Given that Newtons method for solving $f(x)= 0$ is: $x_{k+1} = x_{k} - \frac{f(x_{k})}{f'(x_{k})}$. The relaxtion of this method replaces $\frac{1}{f'(x_{k})}$ with some real valued constant y not equal to zero: $x_{k+1} = x_{k} - yf(x_{k})$
Which method converges faster and why?
How do you derive the error equations in terms of consecutive iterations?
Furthermore, given the error equation of an iterative method how do you derive its order of convergence?

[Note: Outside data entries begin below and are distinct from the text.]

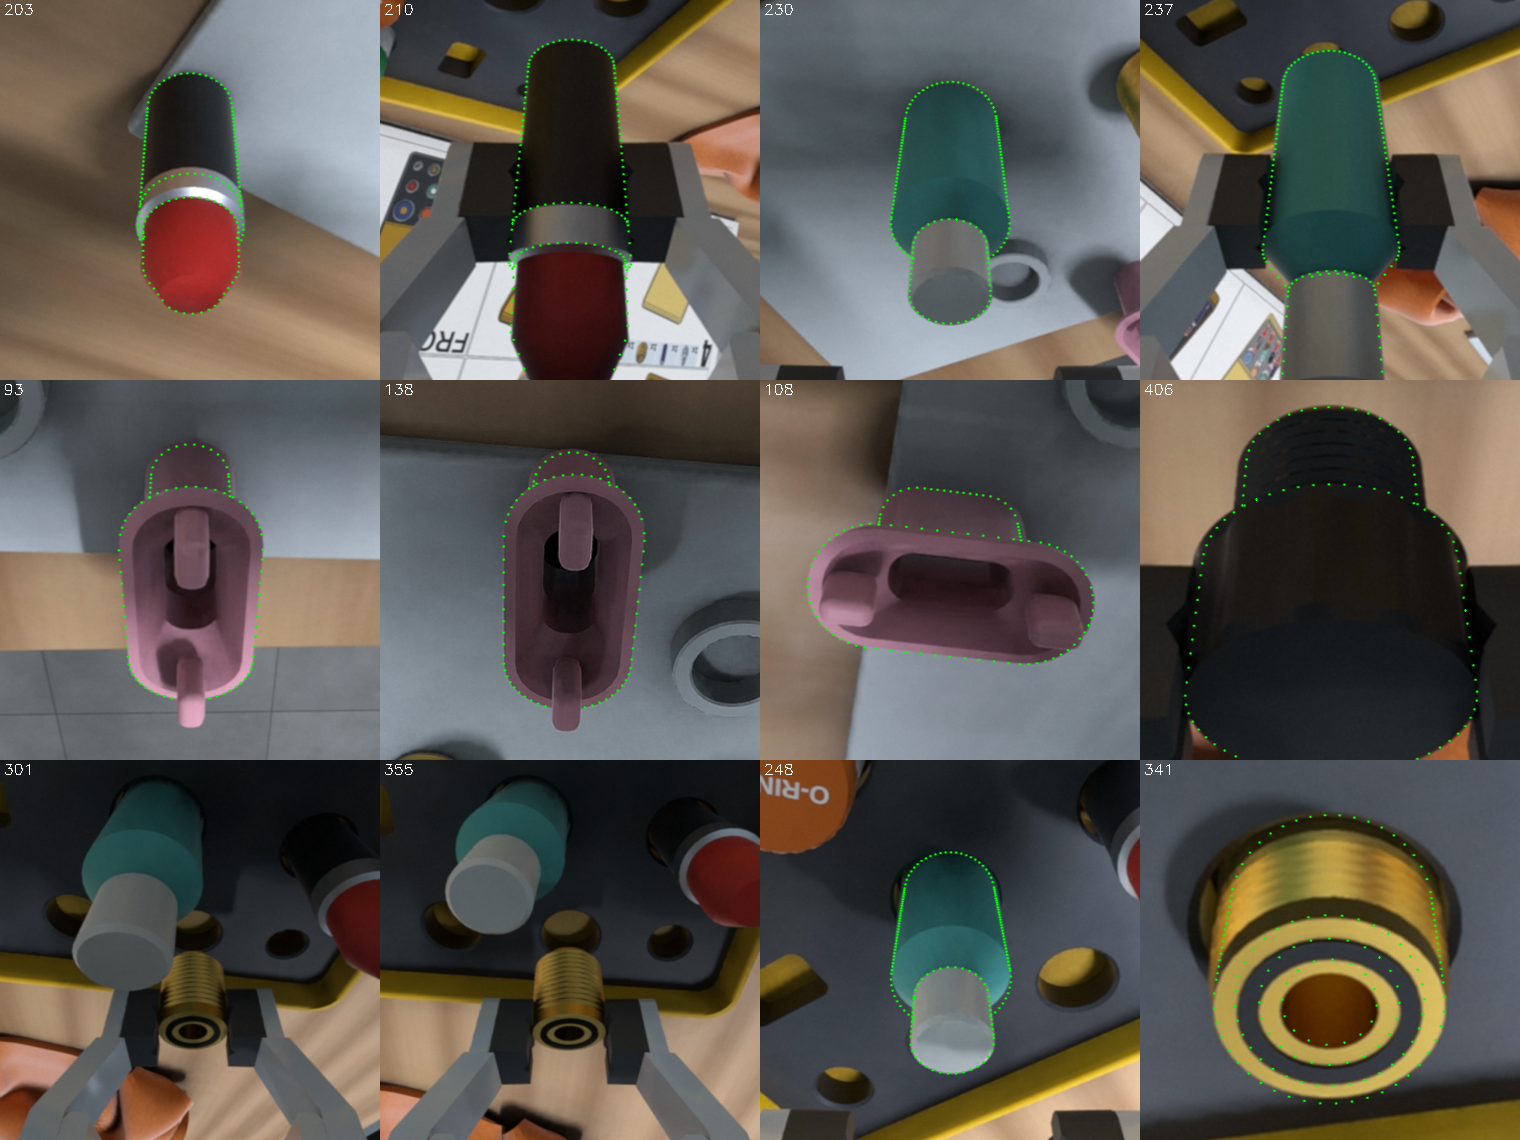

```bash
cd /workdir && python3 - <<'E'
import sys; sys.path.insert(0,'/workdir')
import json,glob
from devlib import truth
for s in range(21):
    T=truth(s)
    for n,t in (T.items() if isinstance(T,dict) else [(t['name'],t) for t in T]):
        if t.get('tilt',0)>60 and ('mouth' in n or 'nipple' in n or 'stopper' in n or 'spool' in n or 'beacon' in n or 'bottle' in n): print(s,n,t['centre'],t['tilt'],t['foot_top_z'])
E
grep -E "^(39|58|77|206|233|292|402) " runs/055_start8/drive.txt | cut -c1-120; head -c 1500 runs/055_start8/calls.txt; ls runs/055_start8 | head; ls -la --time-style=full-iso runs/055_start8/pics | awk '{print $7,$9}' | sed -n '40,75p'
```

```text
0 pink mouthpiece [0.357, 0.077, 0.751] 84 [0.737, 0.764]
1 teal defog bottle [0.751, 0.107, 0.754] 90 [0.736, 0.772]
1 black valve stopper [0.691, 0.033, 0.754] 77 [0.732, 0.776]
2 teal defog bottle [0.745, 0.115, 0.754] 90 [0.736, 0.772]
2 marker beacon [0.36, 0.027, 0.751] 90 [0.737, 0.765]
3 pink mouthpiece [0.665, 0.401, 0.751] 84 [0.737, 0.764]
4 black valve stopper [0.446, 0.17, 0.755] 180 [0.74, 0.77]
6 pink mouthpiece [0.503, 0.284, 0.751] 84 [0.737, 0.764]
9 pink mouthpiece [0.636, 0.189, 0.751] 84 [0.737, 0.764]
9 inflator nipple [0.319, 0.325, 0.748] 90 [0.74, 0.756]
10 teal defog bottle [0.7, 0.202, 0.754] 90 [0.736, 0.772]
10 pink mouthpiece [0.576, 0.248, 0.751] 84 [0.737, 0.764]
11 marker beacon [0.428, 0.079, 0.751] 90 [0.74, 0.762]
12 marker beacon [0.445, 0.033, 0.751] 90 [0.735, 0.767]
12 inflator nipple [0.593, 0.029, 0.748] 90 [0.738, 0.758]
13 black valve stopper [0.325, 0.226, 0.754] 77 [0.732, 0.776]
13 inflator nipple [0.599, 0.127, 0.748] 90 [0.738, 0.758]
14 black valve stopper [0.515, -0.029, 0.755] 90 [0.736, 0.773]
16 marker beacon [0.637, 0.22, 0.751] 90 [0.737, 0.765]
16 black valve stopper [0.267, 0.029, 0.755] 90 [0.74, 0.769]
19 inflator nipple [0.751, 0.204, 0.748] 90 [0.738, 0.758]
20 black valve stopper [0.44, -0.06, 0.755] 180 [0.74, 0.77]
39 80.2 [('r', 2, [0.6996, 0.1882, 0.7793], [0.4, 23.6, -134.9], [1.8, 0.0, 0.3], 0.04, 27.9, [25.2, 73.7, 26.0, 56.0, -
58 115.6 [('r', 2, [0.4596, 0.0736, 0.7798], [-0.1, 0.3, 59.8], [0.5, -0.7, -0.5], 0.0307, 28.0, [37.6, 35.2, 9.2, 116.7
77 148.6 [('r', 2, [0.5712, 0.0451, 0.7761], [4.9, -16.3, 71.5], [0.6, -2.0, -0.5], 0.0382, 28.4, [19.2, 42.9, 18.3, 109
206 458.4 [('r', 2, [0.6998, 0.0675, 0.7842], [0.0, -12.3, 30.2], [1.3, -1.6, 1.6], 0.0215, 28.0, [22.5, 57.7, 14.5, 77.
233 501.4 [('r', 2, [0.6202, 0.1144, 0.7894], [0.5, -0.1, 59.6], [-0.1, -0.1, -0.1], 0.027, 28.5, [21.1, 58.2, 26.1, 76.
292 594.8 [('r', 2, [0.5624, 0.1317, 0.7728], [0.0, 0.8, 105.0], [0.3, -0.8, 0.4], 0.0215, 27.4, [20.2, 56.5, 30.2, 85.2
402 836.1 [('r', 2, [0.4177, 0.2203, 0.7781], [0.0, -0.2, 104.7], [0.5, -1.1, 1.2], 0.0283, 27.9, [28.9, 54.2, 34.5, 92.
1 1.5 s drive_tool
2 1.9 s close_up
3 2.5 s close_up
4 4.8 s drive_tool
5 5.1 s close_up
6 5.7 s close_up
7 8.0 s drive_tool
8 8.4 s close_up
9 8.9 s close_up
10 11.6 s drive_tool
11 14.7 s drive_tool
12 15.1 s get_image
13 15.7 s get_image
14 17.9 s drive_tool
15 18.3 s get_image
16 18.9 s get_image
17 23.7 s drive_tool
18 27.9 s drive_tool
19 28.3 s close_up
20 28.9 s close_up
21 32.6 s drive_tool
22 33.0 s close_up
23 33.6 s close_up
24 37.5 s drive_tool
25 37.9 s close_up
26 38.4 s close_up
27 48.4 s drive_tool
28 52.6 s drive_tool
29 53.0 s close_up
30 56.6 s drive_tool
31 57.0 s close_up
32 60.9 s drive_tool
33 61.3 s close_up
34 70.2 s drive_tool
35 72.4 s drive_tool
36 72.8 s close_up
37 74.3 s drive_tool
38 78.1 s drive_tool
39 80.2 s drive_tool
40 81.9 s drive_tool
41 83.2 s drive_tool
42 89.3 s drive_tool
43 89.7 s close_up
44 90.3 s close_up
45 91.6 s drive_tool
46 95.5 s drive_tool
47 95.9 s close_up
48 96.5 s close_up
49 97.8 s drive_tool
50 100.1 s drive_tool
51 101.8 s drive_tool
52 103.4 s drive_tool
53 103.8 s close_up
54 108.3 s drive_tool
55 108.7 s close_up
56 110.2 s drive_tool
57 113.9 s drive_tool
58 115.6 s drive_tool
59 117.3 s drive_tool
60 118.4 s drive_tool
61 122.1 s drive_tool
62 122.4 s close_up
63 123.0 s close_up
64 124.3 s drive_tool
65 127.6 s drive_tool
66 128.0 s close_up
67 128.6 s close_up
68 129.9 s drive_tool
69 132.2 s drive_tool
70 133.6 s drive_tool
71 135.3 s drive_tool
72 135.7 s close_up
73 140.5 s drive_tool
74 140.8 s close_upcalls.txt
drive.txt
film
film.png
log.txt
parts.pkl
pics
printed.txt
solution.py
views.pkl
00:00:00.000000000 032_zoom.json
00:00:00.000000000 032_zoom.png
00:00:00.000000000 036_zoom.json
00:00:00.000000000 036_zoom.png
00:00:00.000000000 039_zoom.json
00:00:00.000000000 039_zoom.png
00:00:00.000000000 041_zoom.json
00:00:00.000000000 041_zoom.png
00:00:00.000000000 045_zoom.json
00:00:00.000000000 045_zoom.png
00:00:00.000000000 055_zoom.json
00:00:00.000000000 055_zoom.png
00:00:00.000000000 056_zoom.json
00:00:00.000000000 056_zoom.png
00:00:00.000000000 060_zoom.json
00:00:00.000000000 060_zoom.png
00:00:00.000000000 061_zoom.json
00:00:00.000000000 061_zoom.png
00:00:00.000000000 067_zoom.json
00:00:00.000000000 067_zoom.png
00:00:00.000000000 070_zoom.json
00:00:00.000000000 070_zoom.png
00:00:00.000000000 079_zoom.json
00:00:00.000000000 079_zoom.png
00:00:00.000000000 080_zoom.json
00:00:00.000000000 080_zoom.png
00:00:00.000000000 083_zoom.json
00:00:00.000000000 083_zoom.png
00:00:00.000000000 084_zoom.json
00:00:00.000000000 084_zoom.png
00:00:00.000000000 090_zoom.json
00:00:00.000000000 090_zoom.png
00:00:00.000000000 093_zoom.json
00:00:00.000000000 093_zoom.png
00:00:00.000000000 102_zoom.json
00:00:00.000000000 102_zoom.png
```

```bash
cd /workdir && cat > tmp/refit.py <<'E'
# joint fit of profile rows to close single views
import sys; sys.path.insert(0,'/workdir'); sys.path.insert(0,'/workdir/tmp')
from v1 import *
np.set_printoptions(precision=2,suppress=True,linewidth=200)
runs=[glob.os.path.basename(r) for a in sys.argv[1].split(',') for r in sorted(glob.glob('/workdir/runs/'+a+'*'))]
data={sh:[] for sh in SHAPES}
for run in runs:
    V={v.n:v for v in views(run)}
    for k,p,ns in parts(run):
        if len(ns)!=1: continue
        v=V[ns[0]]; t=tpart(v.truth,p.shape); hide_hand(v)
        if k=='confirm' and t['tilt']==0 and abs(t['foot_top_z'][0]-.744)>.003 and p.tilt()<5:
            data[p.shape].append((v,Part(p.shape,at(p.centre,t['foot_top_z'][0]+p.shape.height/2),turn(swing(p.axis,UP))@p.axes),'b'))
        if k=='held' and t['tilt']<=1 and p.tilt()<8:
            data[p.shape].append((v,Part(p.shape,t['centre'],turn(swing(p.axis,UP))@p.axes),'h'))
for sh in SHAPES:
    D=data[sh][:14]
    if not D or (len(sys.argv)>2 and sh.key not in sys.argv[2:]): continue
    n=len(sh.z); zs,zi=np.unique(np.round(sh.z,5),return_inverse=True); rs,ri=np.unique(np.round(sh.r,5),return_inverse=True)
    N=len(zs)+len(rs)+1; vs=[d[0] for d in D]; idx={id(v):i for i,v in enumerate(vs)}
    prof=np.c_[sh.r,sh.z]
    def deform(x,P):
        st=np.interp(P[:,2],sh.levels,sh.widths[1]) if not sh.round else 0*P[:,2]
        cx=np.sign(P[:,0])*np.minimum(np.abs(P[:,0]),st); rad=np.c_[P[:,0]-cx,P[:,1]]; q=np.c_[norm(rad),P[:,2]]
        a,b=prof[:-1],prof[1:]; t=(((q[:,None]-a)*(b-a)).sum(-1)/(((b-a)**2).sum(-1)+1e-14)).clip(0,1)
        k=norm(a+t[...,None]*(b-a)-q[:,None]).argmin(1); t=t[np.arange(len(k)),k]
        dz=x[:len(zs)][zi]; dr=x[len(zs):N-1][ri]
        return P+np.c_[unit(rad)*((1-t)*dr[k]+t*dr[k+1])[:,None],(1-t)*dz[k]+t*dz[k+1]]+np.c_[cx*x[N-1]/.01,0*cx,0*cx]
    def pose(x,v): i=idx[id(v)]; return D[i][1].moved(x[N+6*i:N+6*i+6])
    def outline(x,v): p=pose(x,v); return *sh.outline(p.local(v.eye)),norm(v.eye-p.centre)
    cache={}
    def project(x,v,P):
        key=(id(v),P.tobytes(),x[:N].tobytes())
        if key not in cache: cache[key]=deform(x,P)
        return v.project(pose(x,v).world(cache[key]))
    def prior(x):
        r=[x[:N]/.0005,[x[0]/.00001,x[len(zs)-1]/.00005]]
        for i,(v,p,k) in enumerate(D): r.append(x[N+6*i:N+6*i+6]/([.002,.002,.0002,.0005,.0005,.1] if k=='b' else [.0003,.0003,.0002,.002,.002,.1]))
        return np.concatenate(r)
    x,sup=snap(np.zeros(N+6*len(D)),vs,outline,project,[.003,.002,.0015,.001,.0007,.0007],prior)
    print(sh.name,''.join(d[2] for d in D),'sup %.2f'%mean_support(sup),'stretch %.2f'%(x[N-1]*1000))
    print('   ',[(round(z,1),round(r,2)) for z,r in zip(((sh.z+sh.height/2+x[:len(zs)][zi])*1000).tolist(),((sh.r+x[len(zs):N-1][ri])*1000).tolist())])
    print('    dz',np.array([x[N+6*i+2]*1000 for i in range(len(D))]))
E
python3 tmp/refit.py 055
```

Use Taylor series in the form $f(x+h) =f(x)+hf'(x)+O(h^2) $.
Then
$\begin{array}\\ \text{Newton}\\ f(x_{k+1}) &=f(x_{k} - \frac{f(x_{k})}{f'(x_{k})})\\ &=f(x_{k}) - \frac{f(x_{k})}{f'(x_{k})}f'(x_k)+O((\frac{f(x_{k})}{f'(x_{k})})^2) \qquad x = x_k, h = - \frac{f(x_{k})}{f'(x_{k})}\\ &=O((\frac{f(x_{k})}{f'(x_{k})})^2)\\ \\ \text{Relaxed}\\ f(x_{k+1}) &=f(x_{k} - yf(x_k))\\ &=f(x_{k}) - yf(x_{k})f'(x_k))+O(yf(x_{k}))^2 \qquad h = yf(x_k)\\ &=f(x_{k}) - yf(x_{k})f'(x_k))+O(yf(x_{k})^2)\\ &=f(x_{k})(1- yf'(x_k)))+O(yf(x_{k})^2)\\ \end{array} $
So Newton goes quadratically and relaxed goes down linearly.